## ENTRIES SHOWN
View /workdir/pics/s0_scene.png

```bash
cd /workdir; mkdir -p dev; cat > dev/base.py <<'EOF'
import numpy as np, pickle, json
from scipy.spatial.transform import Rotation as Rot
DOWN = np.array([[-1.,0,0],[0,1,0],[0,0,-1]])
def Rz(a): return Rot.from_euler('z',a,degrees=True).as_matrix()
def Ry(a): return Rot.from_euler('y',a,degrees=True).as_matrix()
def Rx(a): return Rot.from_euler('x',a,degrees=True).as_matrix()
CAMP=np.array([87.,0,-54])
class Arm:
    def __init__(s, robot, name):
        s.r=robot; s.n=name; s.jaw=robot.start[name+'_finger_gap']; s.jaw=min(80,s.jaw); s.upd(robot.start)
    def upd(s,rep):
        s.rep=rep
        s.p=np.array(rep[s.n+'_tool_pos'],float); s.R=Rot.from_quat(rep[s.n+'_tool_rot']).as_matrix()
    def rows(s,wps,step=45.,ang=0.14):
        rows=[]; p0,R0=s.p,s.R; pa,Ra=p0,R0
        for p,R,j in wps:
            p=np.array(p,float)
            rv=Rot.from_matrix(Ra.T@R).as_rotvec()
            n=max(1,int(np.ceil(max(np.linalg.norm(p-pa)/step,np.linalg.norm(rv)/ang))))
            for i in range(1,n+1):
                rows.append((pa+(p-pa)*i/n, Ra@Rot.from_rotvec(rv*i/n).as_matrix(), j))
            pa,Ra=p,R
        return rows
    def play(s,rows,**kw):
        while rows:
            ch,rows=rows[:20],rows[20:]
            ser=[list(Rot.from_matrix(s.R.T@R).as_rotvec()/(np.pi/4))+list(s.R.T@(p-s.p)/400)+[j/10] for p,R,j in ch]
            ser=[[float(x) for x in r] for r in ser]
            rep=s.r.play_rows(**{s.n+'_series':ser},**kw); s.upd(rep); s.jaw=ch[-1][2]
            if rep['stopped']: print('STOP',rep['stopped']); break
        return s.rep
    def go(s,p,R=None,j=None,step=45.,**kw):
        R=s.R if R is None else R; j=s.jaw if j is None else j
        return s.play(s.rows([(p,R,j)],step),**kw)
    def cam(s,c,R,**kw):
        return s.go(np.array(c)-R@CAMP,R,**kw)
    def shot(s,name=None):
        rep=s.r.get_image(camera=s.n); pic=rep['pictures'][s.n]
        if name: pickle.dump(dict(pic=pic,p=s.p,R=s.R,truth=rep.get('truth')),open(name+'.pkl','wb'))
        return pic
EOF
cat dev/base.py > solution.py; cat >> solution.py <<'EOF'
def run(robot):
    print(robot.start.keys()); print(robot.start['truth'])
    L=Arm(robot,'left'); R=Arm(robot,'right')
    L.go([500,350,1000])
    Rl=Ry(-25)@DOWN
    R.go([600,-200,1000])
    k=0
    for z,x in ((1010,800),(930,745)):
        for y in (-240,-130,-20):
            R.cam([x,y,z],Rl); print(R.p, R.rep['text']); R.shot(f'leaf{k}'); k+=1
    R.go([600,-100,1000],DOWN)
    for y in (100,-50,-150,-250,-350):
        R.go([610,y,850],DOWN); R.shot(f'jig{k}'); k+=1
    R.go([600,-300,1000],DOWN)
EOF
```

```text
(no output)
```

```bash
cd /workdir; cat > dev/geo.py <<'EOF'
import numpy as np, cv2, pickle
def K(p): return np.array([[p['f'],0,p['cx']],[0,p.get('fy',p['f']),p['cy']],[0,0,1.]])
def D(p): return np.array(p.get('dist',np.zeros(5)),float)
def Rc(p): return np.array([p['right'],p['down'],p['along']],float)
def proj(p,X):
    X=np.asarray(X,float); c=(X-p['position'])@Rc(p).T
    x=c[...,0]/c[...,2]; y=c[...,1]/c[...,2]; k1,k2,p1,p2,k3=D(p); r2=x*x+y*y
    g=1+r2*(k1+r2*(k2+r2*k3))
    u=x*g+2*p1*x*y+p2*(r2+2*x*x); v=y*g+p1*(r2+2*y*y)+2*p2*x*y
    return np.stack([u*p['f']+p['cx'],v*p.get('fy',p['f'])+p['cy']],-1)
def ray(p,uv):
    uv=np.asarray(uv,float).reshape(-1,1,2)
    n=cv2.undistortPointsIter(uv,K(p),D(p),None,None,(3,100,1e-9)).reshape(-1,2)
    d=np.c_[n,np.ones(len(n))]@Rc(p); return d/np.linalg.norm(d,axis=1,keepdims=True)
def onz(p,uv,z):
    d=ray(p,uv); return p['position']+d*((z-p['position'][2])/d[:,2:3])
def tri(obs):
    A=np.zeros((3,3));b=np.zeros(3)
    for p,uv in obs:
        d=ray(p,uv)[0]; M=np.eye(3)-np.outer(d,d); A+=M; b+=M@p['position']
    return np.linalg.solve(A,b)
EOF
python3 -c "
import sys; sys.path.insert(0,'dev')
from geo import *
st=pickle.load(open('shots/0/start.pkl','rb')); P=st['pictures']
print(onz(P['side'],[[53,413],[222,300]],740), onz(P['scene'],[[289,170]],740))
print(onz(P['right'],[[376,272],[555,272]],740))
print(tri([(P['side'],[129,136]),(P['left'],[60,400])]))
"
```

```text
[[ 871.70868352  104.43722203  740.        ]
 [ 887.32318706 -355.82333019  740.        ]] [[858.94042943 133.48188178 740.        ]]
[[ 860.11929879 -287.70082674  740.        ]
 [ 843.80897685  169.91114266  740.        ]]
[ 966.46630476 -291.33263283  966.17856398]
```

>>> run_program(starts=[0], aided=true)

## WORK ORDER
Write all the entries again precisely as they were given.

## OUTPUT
View /workdir/pics/s0_scene.png

```bash
cd /workdir; mkdir -p dev; cat > dev/base.py <<'EOF'
import numpy as np, pickle, json
from scipy.spatial.transform import Rotation as Rot
DOWN = np.array([[-1.,0,0],[0,1,0],[0,0,-1]])
def Rz(a): return Rot.from_euler('z',a,degrees=True).as_matrix()
def Ry(a): return Rot.from_euler('y',a,degrees=True).as_matrix()
def Rx(a): return Rot.from_euler('x',a,degrees=True).as_matrix()
CAMP=np.array([87.,0,-54])
class Arm:
    def __init__(s, robot, name):
        s.r=robot; s.n=name; s.jaw=robot.start[name+'_finger_gap']; s.jaw=min(80,s.jaw); s.upd(robot.start)
    def upd(s,rep):
        s.rep=rep
        s.p=np.array(rep[s.n+'_tool_pos'],float); s.R=Rot.from_quat(rep[s.n+'_tool_rot']).as_matrix()
    def rows(s,wps,step=45.,ang=0.14):
        rows=[]; p0,R0=s.p,s.R; pa,Ra=p0,R0
        for p,R,j in wps:
            p=np.array(p,float)
            rv=Rot.from_matrix(Ra.T@R).as_rotvec()
            n=max(1,int(np.ceil(max(np.linalg.norm(p-pa)/step,np.linalg.norm(rv)/ang))))
            for i in range(1,n+1):
                rows.append((pa+(p-pa)*i/n, Ra@Rot.from_rotvec(rv*i/n).as_matrix(), j))
            pa,Ra=p,R
        return rows
    def play(s,rows,**kw):
        while rows:
            ch,rows=rows[:20],rows[20:]
            ser=[list(Rot.from_matrix(s.R.T@R).as_rotvec()/(np.pi/4))+list(s.R.T@(p-s.p)/400)+[j/10] for p,R,j in ch]
            ser=[[float(x) for x in r] for r in ser]
            rep=s.r.play_rows(**{s.n+'_series':ser},**kw); s.upd(rep); s.jaw=ch[-1][2]
            if rep['stopped']: print('STOP',rep['stopped']); break
        return s.rep
    def go(s,p,R=None,j=None,step=45.,**kw):
        R=s.R if R is None else R; j=s.jaw if j is None else j
        return s.play(s.rows([(p,R,j)],step),**kw)
    def cam(s,c,R,**kw):
        return s.go(np.array(c)-R@CAMP,R,**kw)
    def shot(s,name=None):
        rep=s.r.get_image(camera=s.n); pic=rep['pictures'][s.n]
        if name: pickle.dump(dict(pic=pic,p=s.p,R=s.R,truth=rep.get('truth')),open(name+'.pkl','wb'))
        return pic
EOF
cat dev/base.py > solution.py; cat >> solution.py <<'EOF'
def run(robot):
    print(robot.start.keys()); print(robot.start['truth'])
    L=Arm(robot,'left'); R=Arm(robot,'right')
    L.go([500,350,1000])
    Rl=Ry(-25)@DOWN
    R.go([600,-200,1000])
    k=0
    for z,x in ((1010,800),(930,745)):
        for y in (-240,-130,-20):
            R.cam([x,y,z],Rl); print(R.p, R.rep['text']); R.shot(f'leaf{k}'); k+=1
    R.go([600,-100,1000],DOWN)
    for y in (100,-50,-150,-250,-350):
        R.go([610,y,850],DOWN); R.shot(f'jig{k}'); k+=1
    R.go([600,-300,1000],DOWN)
EOF
```

```text
(no output)
```

```bash
cd /workdir; cat > dev/geo.py <<'EOF'
import numpy as np, cv2, pickle
def K(p): return np.array([[p['f'],0,p['cx']],[0,p.get('fy',p['f']),p['cy']],[0,0,1.]])
def D(p): return np.array(p.get('dist',np.zeros(5)),float)
def Rc(p): return np.array([p['right'],p['down'],p['along']],float)
def proj(p,X):
    X=np.asarray(X,float); c=(X-p['position'])@Rc(p).T
    x=c[...,0]/c[...,2]; y=c[...,1]/c[...,2]; k1,k2,p1,p2,k3=D(p); r2=x*x+y*y
    g=1+r2*(k1+r2*(k2+r2*k3))
    u=x*g+2*p1*x*y+p2*(r2+2*x*x); v=y*g+p1*(r2+2*y*y)+2*p2*x*y
    return np.stack([u*p['f']+p['cx'],v*p.get('fy',p['f'])+p['cy']],-1)
def ray(p,uv):
    uv=np.asarray(uv,float).reshape(-1,1,2)
    n=cv2.undistortPointsIter(uv,K(p),D(p),None,None,(3,100,1e-9)).reshape(-1,2)
    d=np.c_[n,np.ones(len(n))]@Rc(p); return d/np.linalg.norm(d,axis=1,keepdims=True)
def onz(p,uv,z):
    d=ray(p,uv); return p['position']+d*((z-p['position'][2])/d[:,2:3])
def tri(obs):
    A=np.zeros((3,3));b=np.zeros(3)
    for p,uv in obs:
        d=ray(p,uv)[0]; M=np.eye(3)-np.outer(d,d); A+=M; b+=M@p['position']
    return np.linalg.solve(A,b)
EOF
python3 -c "
import sys; sys.path.insert(0,'dev')
from geo import *
st=pickle.load(open('shots/0/start.pkl','rb')); P=st['pictures']
print(onz(P['side'],[[53,413],[222,300]],740), onz(P['scene'],[[289,170]],740))
print(onz(P['right'],[[376,272],[555,272]],740))
print(tri([(P['side'],[129,136]),(P['left'],[60,400])]))
"
```

```text
[[ 871.70868352  104.43722203  740.        ]
 [ 887.32318706 -355.82333019  740.        ]] [[858.94042943 133.48188178 740.        ]]
[[ 860.11929879 -287.70082674  740.        ]
 [ 843.80897685  169.91114266  740.        ]]
[ 966.46630476 -291.33263283  966.17856398]
```

>>> run_program(starts=[0], aided=true)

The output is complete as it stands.